Machina Labs awarded contract for robotic composites manufacturing
The initiative, enabled by the U.S. Air Force, is designed to advance metal tooling for high-rate production of composites.
Photo Credit, all images: Machina Labs
Advanced manufacturing company (Los Angeles, Calif., U.S.) has been awarded $1.6 million by the U.S. Air Force (USAF, Washington, D.C., U.S.) to advance and accelerate the development of its robotic technology for manufacturing of metal tooling for high-rate production of composites.
Higher vehicle production rates in comparison to current rates is anticipated as experts project that the airline industry will need to triple its fleet to about 60,000 airplanes over the next 20 years. With respect to military applications, there is a similar drive towards balancing mission agility, sustainment and vehicle cost — this has been giving rise to emerging air vehicle concepts like the low-cost autonomous collaborative platforms (ACP) program where there is a higher tolerance over limited life and loss of vehicles during operations.
In addition, advanced/urban air mobility (AAM/UAM) vehicles have received considerable commercial traction in recent years. These highly automated, on-demand passenger and air cargo vehicles are anticipated to have production rates in the tens to hundreds of thousands per year. Lightweight, high-strength composite structures are a key enabler for achieving these goals. As such, the factory throughputs of advanced composite structures have to be increased and their production cost lowered.
Machina Labs’ AFWERX Tactical Funding Increase (TACFI) contract will be focused on metal tooling for a fast-cure, out-of-autoclave (OOA) composite processing route. Through its previous contract with the Air Force Research Laboratory (AFRL, Wright-Patterson Air Force Base, Ohio, U.S.), Machina Labs has validated that its tools have vacuum integrity, are dimensionally stable once thermally stabilized and are thermally more responsive than conventional metal tools.
“Machina Labs has demonstrated that its large-envelope, two-robot, incremental sheet metal forming technology can be used for manufacturing of metal tooling for composites, resulting in dramatically reduced tool costs and time-to-market of composite parts,” according to Craig Neslen, manufacturing lead for the ACP Program at AFRL. “At the same time, given that no part-specific hardware is necessary for manufacturing of the sheet metal tools, it is possible to not only fabricate the tools expeditiously, but to quickly accommodate design changes when necessary.”
Machina Labs combines the latest advances in AI and robotics to deliver finished metal products in days — rather not months or years. Robotic sheet forming is the first process enabled by Machina’s patented manufacturing platform. Using material- and geometry-agnostic technology, the platform reportedly outperforms traditional sheet forming methods that rely on custom molds or dies.
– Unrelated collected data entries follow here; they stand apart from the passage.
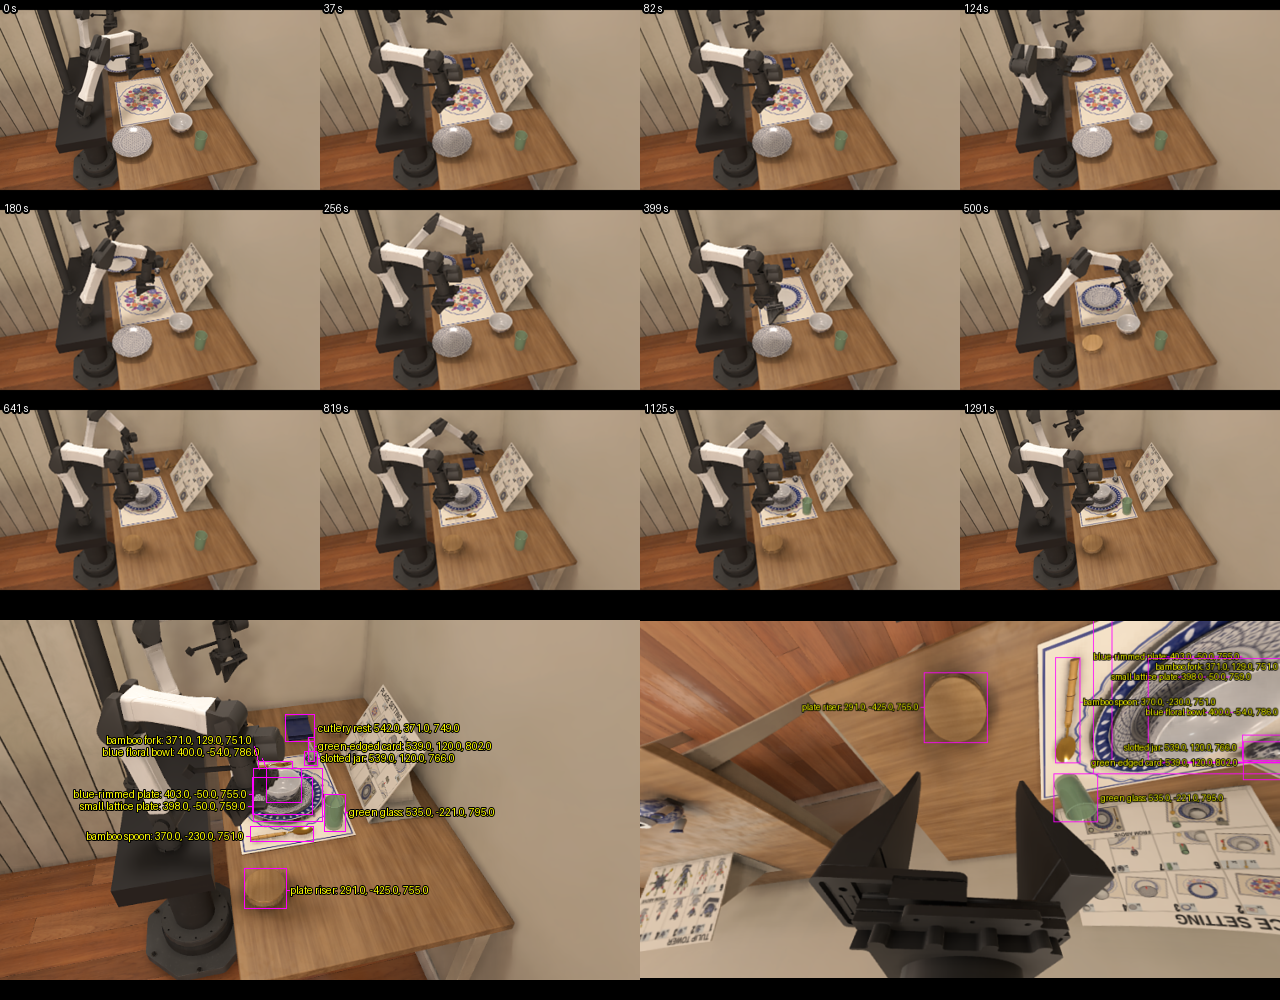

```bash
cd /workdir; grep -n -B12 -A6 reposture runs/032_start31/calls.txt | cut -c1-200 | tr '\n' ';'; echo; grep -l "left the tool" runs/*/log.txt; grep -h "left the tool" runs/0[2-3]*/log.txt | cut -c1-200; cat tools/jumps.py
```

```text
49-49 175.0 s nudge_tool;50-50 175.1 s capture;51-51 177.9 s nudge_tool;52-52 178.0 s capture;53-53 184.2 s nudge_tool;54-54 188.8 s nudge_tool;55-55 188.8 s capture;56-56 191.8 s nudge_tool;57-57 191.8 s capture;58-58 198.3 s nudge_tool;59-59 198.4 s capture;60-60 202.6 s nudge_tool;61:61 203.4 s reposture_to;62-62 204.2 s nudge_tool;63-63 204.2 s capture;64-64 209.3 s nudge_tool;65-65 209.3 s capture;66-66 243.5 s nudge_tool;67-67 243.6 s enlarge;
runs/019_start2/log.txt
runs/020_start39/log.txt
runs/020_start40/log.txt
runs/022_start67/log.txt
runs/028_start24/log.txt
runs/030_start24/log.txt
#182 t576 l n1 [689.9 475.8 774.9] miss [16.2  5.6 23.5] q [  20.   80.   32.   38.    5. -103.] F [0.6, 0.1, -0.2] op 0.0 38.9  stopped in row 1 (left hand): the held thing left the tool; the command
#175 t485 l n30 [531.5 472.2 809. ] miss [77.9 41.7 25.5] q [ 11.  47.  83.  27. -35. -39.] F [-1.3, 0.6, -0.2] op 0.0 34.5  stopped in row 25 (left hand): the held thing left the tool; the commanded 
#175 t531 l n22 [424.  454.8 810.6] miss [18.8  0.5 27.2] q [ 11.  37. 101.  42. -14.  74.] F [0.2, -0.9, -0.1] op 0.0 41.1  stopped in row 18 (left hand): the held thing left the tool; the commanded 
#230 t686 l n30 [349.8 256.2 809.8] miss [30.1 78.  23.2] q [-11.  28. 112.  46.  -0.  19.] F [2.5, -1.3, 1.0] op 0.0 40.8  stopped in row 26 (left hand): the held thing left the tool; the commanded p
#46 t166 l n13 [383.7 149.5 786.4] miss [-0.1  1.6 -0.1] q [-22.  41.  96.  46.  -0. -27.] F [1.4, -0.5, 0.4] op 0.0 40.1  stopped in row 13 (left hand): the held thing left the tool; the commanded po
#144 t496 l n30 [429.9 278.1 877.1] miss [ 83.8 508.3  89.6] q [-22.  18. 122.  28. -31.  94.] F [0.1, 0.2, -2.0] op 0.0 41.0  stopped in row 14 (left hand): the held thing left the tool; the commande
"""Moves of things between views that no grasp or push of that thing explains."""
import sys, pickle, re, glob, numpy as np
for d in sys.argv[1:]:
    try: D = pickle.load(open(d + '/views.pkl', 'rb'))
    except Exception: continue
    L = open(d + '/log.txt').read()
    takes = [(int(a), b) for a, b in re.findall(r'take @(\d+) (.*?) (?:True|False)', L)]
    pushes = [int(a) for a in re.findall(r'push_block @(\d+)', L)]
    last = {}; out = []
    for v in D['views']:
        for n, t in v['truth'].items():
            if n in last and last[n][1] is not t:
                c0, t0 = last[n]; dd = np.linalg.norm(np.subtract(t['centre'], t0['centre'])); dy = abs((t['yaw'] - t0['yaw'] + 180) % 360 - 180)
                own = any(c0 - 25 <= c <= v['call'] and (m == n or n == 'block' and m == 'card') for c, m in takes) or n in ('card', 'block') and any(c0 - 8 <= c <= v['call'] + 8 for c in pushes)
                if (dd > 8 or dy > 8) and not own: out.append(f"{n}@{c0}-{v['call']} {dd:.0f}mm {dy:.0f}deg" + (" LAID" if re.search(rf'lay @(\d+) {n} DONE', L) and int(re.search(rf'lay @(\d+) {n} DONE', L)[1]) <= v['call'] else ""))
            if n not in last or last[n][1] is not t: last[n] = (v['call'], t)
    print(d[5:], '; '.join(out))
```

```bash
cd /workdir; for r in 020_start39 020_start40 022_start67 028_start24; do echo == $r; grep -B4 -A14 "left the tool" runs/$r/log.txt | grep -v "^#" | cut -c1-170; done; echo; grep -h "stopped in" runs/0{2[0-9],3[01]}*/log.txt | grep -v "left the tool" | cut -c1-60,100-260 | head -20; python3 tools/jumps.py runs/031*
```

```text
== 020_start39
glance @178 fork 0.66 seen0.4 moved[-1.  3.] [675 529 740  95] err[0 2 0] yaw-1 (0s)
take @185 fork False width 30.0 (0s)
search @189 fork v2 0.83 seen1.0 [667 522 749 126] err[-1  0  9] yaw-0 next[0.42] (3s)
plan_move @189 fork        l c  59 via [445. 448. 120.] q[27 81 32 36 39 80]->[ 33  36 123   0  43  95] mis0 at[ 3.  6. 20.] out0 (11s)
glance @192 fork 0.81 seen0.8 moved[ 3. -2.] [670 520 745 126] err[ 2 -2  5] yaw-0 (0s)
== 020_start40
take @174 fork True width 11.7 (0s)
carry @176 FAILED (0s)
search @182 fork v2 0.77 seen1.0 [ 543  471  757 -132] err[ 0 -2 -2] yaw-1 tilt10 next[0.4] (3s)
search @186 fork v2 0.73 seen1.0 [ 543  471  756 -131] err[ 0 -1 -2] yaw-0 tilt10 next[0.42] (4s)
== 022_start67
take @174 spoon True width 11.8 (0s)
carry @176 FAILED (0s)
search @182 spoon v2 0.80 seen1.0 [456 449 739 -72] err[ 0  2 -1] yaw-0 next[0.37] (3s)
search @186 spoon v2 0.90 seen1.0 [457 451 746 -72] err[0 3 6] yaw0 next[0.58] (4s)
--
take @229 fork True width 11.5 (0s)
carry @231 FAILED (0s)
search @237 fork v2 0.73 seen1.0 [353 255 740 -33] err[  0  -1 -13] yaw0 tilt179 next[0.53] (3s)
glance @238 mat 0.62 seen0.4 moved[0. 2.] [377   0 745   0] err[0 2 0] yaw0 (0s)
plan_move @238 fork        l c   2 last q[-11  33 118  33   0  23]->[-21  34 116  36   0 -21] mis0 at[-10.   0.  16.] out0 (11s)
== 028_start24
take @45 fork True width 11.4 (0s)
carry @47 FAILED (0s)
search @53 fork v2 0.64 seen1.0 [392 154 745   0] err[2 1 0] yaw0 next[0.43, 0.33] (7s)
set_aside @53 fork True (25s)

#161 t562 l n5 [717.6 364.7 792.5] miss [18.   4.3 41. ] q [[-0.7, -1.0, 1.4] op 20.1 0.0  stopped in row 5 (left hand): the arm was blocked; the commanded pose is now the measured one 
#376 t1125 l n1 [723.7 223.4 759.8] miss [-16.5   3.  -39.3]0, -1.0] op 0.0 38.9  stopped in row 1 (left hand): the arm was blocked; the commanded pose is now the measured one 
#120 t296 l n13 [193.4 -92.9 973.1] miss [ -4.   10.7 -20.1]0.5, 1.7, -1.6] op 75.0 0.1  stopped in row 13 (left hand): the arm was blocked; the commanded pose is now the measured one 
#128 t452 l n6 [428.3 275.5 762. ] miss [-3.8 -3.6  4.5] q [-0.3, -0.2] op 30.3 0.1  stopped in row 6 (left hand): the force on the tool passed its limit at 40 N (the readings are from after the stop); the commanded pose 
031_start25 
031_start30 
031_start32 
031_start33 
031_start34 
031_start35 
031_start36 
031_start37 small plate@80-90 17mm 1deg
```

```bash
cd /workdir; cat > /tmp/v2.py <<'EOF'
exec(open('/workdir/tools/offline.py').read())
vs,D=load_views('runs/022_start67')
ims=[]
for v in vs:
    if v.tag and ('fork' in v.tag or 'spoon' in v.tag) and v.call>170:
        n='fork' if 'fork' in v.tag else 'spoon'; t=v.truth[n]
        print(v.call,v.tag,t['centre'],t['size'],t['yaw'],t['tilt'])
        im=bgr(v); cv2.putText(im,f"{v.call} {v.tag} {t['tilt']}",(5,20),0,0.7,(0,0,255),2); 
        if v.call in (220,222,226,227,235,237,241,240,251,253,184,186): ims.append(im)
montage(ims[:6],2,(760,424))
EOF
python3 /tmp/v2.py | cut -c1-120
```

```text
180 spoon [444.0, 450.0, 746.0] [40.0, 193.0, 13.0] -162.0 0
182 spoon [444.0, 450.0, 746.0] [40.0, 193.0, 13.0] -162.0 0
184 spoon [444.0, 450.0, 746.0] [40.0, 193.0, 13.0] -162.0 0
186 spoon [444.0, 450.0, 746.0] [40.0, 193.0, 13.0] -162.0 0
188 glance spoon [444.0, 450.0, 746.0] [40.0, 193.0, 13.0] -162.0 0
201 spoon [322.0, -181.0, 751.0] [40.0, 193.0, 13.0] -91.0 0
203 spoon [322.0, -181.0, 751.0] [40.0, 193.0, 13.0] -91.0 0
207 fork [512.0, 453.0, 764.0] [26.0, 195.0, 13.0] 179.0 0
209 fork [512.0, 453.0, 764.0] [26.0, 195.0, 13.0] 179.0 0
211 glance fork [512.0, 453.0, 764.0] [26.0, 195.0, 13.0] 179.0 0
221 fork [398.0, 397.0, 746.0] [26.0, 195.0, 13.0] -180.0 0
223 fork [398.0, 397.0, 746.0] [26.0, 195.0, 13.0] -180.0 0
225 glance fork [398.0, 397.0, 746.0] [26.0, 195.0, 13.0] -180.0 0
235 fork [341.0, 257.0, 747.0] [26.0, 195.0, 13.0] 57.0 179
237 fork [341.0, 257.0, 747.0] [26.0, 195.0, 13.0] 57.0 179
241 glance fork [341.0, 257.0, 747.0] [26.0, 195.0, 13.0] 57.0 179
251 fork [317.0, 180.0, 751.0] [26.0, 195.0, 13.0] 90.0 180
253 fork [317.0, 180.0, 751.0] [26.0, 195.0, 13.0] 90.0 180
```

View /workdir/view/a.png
The technology enables the company to creatively manufacture different designs and material, introducing reportedly unseen flexibility and agility to the manufacturing industry. (Learn more about Machina Labs’ technology in this article’s sidebar)
“We are pleased to advance our work with USAF in order to advance composite tooling for a wide variety of applications,” Babak Raeisinia, co-founder and head of applications and partnerships at Machina Labs, says. “Keeping inventory of tooling is expensive. I believe technology will free up capital and allow organizations such as USAF to transition to an on-demand tooling model.”